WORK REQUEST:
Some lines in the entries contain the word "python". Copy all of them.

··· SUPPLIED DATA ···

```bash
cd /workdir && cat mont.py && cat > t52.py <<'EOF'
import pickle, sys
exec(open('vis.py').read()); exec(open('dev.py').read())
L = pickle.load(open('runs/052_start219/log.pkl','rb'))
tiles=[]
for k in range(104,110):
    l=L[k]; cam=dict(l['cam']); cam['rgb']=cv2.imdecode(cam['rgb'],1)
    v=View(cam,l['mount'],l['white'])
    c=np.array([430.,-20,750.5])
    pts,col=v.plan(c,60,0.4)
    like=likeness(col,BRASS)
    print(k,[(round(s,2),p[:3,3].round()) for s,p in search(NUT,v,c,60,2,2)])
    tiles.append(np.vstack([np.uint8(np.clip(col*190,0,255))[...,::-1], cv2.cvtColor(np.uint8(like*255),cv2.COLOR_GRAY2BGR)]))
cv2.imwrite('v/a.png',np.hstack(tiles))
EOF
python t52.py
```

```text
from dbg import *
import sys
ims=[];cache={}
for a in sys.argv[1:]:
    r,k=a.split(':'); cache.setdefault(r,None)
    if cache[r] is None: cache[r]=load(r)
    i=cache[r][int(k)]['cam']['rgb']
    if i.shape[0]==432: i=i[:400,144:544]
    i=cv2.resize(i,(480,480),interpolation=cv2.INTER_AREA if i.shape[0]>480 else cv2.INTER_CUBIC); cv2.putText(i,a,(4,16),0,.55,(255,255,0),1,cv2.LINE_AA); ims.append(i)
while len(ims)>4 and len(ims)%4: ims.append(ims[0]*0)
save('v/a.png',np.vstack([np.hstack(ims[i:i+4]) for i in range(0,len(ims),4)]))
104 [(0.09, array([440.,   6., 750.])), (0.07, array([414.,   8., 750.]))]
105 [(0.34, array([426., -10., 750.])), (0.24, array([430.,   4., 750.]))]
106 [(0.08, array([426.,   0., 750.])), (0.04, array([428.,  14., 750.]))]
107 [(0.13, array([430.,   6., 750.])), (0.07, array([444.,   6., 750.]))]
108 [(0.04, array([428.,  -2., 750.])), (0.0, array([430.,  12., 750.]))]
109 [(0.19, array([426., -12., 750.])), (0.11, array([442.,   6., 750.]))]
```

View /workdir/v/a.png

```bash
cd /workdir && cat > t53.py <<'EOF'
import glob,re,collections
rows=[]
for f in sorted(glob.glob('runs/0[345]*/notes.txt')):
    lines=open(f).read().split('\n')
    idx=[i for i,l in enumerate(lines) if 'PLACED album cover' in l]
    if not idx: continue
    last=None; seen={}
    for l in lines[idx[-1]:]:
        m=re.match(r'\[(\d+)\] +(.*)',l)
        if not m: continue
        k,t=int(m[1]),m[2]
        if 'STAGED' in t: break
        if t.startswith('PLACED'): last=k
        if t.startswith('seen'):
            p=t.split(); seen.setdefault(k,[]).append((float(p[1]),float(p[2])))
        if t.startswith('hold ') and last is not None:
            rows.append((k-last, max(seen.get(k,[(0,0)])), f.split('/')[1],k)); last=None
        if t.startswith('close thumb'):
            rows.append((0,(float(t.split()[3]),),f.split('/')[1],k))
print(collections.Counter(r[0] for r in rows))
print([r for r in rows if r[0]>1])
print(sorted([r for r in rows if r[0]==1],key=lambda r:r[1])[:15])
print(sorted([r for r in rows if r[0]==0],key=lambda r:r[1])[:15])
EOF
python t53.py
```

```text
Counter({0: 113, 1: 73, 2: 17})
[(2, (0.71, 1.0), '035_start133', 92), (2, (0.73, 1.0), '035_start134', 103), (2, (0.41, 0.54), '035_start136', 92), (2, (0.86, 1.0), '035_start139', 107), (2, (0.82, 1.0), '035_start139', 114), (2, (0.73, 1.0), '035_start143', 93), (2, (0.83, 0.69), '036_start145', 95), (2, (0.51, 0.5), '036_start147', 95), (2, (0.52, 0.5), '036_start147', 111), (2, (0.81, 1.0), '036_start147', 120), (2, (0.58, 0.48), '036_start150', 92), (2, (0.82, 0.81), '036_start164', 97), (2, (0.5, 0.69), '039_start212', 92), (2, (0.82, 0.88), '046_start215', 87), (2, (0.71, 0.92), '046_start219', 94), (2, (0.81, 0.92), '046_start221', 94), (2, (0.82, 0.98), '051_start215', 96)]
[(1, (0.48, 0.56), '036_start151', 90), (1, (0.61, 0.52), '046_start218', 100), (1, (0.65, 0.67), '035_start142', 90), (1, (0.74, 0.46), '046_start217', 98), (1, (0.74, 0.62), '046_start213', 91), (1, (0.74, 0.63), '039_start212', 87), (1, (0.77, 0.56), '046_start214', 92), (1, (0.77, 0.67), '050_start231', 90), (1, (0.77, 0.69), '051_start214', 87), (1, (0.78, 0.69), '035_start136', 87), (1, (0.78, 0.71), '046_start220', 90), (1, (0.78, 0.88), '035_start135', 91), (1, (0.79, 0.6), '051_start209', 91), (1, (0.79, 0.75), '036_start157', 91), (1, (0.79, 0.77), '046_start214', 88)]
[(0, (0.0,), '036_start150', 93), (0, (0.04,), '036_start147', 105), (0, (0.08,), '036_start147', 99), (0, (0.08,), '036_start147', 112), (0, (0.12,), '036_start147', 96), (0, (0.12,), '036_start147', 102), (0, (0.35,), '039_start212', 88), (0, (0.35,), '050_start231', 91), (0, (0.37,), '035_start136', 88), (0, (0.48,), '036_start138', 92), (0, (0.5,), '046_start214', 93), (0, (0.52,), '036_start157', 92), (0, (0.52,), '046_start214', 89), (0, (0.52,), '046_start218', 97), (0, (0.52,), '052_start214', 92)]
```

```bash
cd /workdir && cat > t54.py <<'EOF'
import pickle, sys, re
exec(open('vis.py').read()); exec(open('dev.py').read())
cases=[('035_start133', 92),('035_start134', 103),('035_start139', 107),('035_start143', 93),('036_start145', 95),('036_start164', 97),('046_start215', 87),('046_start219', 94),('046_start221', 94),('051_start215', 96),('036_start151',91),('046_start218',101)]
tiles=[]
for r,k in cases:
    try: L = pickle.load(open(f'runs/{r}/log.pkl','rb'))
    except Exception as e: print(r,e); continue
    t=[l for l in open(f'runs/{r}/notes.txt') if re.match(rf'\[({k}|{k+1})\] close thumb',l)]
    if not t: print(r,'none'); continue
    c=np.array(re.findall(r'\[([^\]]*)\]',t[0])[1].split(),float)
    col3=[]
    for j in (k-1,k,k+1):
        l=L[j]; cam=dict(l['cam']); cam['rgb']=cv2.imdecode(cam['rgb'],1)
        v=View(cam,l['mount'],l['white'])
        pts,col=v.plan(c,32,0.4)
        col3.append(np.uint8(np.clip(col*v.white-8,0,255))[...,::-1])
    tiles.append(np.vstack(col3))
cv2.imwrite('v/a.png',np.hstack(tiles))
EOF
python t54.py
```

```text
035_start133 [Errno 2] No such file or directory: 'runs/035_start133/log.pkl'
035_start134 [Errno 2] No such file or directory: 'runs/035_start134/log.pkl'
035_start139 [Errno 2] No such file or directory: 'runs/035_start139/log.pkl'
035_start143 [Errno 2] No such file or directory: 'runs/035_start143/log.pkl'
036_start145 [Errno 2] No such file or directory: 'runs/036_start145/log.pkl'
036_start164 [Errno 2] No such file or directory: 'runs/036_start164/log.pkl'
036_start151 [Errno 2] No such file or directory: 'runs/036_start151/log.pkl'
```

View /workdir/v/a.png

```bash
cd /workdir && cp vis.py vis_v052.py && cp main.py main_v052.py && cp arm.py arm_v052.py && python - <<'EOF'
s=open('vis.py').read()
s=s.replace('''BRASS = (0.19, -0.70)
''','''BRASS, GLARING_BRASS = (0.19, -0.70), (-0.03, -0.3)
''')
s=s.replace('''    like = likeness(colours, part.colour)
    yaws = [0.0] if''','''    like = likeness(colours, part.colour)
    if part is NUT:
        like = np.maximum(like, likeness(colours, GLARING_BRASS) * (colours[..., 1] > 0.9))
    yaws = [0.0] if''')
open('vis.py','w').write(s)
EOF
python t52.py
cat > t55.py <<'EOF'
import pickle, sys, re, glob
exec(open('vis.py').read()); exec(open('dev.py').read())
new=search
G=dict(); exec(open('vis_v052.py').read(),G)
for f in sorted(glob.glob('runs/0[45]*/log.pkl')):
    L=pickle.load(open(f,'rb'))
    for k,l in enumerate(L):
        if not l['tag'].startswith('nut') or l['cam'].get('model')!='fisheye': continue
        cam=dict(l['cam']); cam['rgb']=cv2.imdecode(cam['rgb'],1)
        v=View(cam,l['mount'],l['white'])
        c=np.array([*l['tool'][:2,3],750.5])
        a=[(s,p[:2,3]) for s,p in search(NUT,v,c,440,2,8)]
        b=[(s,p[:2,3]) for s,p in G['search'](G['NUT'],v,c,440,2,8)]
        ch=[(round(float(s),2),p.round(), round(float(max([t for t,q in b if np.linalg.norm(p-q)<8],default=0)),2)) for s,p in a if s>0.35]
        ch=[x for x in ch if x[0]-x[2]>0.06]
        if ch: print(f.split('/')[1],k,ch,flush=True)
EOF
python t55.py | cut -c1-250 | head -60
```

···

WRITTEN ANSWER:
python t52.py
python t53.py
python t54.py
cd /workdir && cp vis.py vis_v052.py && cp main.py main_v052.py && cp arm.py arm_v052.py && python - <<'EOF'
python t52.py
python t55.py | cut -c1-250 | head -60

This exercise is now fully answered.